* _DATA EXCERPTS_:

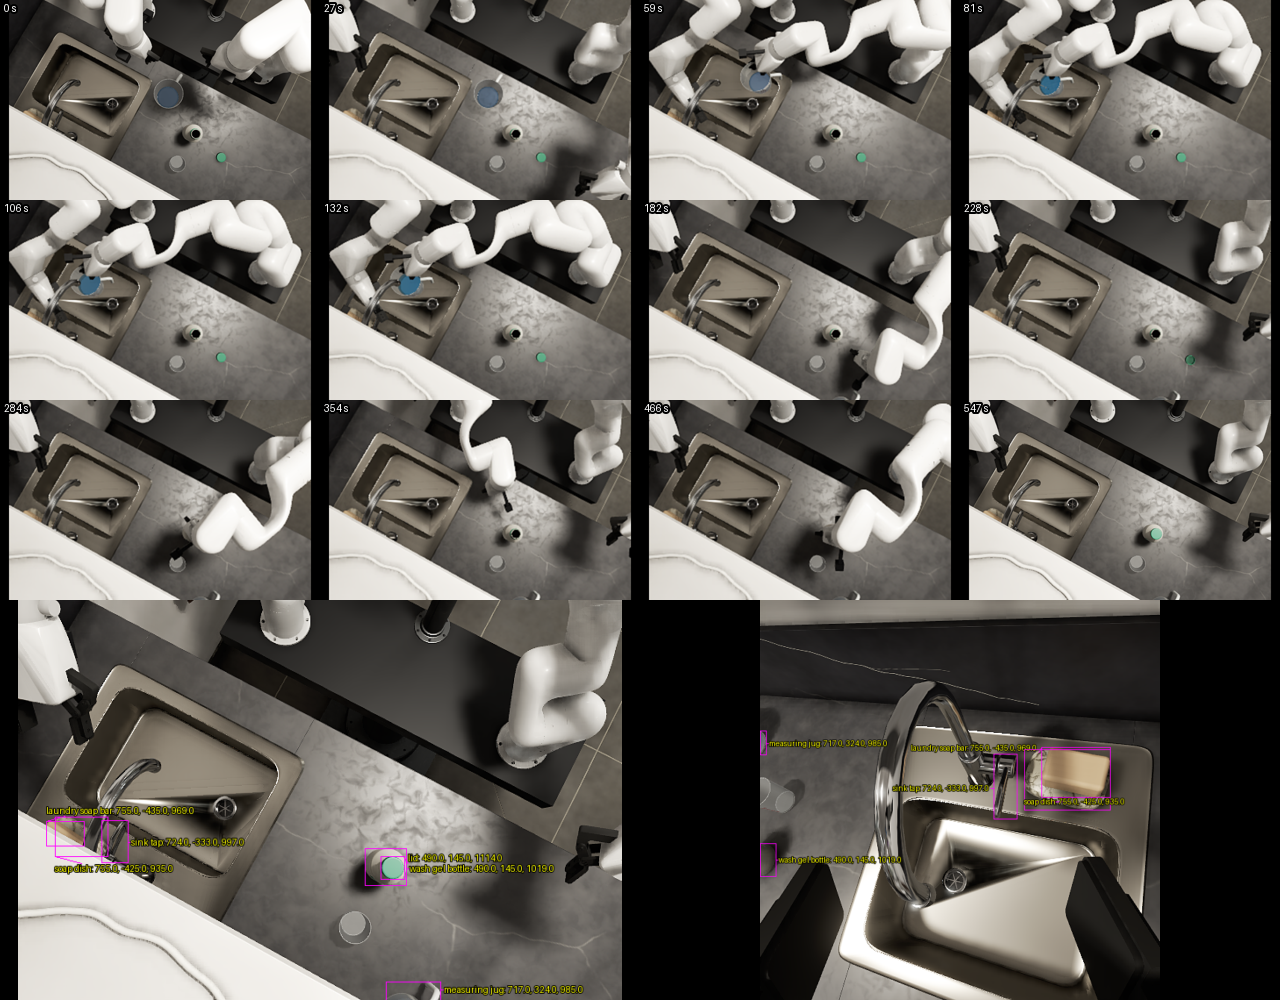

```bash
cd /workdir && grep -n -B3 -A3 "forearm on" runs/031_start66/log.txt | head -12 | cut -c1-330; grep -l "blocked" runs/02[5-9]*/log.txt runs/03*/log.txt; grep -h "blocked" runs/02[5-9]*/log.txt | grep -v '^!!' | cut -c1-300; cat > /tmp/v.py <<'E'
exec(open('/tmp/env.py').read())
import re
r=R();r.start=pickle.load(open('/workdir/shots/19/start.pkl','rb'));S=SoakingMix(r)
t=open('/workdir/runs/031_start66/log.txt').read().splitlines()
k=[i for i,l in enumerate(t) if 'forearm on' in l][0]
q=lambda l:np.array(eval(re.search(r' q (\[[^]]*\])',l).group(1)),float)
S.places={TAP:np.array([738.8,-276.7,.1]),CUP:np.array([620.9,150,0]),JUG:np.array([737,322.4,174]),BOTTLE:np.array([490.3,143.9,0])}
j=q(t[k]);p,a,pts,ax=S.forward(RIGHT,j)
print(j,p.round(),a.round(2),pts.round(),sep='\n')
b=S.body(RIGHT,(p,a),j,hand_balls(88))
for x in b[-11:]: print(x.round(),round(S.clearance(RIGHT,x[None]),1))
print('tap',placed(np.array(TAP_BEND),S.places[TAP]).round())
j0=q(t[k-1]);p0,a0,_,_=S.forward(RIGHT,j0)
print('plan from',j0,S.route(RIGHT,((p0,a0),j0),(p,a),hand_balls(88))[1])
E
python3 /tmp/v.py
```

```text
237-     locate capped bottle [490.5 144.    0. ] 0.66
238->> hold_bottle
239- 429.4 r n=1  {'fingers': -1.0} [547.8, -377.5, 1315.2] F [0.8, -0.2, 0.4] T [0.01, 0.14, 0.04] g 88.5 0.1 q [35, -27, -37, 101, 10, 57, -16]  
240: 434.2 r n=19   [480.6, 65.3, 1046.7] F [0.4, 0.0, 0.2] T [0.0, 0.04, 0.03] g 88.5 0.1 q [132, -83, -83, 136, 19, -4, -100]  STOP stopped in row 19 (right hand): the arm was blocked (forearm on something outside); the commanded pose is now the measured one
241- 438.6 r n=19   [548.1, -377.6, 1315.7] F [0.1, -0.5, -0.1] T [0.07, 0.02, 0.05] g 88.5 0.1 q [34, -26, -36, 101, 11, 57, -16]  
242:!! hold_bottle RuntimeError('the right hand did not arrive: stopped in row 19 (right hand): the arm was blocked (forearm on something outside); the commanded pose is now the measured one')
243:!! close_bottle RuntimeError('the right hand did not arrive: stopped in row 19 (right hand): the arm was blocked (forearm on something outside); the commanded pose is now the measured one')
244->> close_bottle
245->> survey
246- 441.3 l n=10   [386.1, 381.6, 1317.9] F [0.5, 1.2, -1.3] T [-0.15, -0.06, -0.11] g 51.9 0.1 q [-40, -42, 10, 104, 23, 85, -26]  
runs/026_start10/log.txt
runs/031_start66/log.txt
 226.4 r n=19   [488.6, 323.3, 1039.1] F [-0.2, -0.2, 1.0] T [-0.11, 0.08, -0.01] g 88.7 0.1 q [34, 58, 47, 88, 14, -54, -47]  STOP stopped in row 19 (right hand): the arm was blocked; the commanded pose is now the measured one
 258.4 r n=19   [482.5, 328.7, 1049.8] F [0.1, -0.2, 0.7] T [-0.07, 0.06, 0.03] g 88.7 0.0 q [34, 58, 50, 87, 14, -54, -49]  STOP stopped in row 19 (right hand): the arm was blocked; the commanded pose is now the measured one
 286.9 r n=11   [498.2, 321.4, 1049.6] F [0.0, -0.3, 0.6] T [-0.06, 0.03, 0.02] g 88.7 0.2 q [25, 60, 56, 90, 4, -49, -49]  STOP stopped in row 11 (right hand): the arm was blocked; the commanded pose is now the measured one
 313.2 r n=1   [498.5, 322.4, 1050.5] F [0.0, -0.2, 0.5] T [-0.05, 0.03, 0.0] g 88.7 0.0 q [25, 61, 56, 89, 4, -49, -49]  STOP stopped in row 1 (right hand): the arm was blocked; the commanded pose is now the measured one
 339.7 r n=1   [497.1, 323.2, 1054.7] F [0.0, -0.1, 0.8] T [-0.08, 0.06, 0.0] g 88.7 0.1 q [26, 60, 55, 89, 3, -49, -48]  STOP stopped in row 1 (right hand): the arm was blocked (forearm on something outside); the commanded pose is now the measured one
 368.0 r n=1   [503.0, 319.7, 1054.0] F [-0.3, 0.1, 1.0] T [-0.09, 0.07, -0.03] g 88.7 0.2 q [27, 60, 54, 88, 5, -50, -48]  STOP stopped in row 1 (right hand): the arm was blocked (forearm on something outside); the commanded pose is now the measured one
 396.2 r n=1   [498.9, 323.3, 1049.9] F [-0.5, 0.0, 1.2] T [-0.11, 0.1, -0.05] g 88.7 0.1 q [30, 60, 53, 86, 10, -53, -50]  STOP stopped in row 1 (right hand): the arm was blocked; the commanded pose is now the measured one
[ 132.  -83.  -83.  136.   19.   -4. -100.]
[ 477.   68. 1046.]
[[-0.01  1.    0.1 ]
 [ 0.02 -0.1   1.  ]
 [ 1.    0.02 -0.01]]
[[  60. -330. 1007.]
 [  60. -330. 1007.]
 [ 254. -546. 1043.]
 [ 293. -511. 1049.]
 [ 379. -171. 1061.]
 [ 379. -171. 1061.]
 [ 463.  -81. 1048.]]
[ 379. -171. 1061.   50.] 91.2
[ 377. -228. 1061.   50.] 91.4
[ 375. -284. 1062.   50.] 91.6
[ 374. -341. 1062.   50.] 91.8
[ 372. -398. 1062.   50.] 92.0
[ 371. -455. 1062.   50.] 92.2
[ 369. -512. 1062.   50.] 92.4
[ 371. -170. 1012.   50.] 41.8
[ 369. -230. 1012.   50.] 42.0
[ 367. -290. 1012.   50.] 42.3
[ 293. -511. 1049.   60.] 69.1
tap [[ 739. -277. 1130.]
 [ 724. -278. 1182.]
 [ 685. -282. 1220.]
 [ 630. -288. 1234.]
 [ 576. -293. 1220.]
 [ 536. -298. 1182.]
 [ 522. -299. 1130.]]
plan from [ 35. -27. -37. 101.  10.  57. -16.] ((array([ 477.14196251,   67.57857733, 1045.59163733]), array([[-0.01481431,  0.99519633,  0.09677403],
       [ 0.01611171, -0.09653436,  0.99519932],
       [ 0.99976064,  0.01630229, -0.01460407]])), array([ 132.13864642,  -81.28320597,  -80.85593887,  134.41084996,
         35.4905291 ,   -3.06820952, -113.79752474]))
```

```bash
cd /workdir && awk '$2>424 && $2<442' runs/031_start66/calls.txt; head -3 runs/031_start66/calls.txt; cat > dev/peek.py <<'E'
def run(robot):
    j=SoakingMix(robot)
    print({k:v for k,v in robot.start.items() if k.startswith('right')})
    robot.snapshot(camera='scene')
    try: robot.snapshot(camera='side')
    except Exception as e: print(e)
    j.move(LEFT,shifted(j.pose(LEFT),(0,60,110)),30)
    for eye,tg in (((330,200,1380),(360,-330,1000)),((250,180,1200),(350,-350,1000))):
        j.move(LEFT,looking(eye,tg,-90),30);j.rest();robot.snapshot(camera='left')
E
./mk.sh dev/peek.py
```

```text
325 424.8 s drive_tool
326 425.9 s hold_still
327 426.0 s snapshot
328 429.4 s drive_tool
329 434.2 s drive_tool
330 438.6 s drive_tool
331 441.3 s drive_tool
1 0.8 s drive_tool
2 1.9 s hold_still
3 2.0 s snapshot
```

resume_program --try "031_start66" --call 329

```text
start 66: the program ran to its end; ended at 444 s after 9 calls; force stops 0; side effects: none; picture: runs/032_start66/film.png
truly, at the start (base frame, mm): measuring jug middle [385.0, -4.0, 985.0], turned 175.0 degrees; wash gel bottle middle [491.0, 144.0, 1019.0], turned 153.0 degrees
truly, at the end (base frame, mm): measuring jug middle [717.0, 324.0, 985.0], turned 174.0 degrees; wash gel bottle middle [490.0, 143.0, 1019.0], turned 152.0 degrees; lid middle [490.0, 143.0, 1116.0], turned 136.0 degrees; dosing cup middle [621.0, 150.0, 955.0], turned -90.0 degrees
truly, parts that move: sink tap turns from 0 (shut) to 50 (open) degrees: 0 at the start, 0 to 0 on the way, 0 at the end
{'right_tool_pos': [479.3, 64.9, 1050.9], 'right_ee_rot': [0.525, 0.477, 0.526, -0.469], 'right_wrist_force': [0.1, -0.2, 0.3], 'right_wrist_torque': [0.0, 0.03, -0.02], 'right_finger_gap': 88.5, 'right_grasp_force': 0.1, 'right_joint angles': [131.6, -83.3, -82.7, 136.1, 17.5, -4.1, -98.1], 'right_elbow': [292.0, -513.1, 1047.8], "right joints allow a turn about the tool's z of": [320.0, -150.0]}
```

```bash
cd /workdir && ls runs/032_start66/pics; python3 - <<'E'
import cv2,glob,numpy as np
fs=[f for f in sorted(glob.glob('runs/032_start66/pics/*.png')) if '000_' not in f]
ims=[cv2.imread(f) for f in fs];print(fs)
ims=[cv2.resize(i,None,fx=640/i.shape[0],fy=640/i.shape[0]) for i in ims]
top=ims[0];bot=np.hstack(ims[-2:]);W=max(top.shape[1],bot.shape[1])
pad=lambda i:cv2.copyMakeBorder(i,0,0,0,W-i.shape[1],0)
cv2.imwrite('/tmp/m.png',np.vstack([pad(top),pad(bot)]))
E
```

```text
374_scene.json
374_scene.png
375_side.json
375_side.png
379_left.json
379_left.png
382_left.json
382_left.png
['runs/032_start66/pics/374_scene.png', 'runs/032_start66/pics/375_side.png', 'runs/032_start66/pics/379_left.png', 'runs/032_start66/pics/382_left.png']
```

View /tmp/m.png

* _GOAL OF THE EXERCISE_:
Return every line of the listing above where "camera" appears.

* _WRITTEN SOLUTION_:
    robot.snapshot(camera='scene')
    try: robot.snapshot(camera='side')
        j.move(LEFT,looking(eye,tg,-90),30);j.rest();robot.snapshot(camera='left')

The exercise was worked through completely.